Давид и Гина переждали период первой ликвидации в тайнике, вырытом под подвалом. Туда просачивались грунтовые воды, и нужно было обладать сильной волей, чтобы пересидеть там опасное время, прижавшись спинами, животами, бедрами к людям, жаждущим, как они, спастись и выжить.
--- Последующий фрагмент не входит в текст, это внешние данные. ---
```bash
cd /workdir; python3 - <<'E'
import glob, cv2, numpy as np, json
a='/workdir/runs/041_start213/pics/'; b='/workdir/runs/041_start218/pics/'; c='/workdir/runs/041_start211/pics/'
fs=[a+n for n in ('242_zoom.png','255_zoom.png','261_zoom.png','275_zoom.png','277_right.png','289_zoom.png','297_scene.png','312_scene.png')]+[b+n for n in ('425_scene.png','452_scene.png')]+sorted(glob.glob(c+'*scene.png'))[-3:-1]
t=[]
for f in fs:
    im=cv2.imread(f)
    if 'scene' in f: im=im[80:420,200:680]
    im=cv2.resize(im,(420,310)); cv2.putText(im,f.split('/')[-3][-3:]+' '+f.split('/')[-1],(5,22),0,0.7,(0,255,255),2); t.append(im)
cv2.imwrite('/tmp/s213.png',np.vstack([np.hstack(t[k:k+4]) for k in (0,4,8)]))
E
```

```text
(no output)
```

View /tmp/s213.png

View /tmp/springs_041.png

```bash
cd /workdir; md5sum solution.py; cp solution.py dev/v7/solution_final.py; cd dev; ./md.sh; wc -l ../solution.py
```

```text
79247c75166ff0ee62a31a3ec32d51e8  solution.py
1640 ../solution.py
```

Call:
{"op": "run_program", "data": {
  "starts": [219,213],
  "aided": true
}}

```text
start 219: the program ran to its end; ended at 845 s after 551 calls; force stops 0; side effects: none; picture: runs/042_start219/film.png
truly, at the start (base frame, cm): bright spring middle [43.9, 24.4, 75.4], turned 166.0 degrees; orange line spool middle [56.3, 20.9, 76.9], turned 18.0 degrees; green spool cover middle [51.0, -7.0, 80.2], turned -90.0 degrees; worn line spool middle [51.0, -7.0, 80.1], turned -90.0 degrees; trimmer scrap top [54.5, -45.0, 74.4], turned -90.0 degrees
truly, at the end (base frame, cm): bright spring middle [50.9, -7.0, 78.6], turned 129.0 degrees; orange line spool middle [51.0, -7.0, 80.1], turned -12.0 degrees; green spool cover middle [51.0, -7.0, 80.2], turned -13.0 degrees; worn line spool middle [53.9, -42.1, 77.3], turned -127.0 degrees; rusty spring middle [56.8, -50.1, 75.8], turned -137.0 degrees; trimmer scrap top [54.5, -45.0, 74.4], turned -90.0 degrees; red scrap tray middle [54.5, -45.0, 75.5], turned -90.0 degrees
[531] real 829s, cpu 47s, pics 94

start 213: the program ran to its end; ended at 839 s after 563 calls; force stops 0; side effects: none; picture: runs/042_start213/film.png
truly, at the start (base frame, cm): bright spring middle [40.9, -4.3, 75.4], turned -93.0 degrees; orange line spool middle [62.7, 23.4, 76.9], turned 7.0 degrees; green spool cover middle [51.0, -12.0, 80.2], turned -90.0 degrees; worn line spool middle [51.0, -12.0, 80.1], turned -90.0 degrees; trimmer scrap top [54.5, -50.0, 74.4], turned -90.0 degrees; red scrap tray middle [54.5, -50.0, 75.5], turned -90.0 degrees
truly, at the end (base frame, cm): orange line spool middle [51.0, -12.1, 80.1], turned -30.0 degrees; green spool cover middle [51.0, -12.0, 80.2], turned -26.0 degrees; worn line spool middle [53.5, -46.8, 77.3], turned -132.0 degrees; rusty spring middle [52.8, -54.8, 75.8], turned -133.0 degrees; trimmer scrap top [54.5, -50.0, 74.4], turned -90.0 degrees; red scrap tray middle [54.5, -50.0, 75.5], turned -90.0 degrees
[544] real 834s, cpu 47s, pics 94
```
Мать ушла, чтобы принести еды. Затея была почти безнадежная. И мать не вернулась. А виной всему был Маркус. Он лежал в постели, пожелтевший и высохший, лицо закрывали рыжие слипшиеся космы. Чтобы заглянуть ему в лицо, эсэсовец откинул волосы дулом пистолета. Начальник эсэсовского патруля велел выходить из квартиры, а в сторону Маркуса только махнул рукой, давая понять, что на него даже пули жалко. Но едва они переступили порог, Маркус крикнул:
— Тетя, выходи, они уже ушли.
Эсэсовец вернулся и из-под локтя, не целясь, выпустил из автомата очередь в сторону кровати. Маркус свернулся клубком, как червяк, на которого наступили. Но убили не его, а мать Давида, которая спряталась под свисающим с кровати одеялом. Поплатившись за неосторожность двумя ранами, полубезумный Маркус продолжал влачить жалкое существование.
Он ходил, волоча покалеченную ногу, и попрошайничал. Один из самых ужасных нищих во всем гетто — он существовал благодаря своему уродству. Ему совали милостыню, когда он, потрясая черными кулаками, с воем выкрикивал проклятия и молитвы. Даже ко всему привышние люди останавливались, заслышав его пронзительные вопли: «Ой, евре-е-е-и, евре-е-е-и!» В уголках его губ виднелась запекшаяся пена, голова покачивалась из стороны в сторону, глаза были широко открыты, точно у него срезали веки.
Он помогал Давиду и Гине. Давид зарабатывал очень мало, рисуя портреты посетителей ресторанов. Его вид вызывал отвращение у этих сытых людей. Напоминание о голоде было им неприятно, это портило аппетит и выводило из равновесия. Его рисунки не нравились. Они ждали дружеских шаржей или героических портретов. А из-под пера Давида являлось на свет их истинное лицо, тогда они говорили, что не похожи, и не платили. Потом он научился изготовлять в присутствии заказчика визитные карточки. Он слегка надрезал бритвой толстый картон и, используя эффект светотени, делал надпись с растительным орнаментом вокруг фамилии. Это изобретение немножко его поддержало. Однако вскоре появились конкуренты, и вновь пришлось жить на милостыню, собранную Маркусом.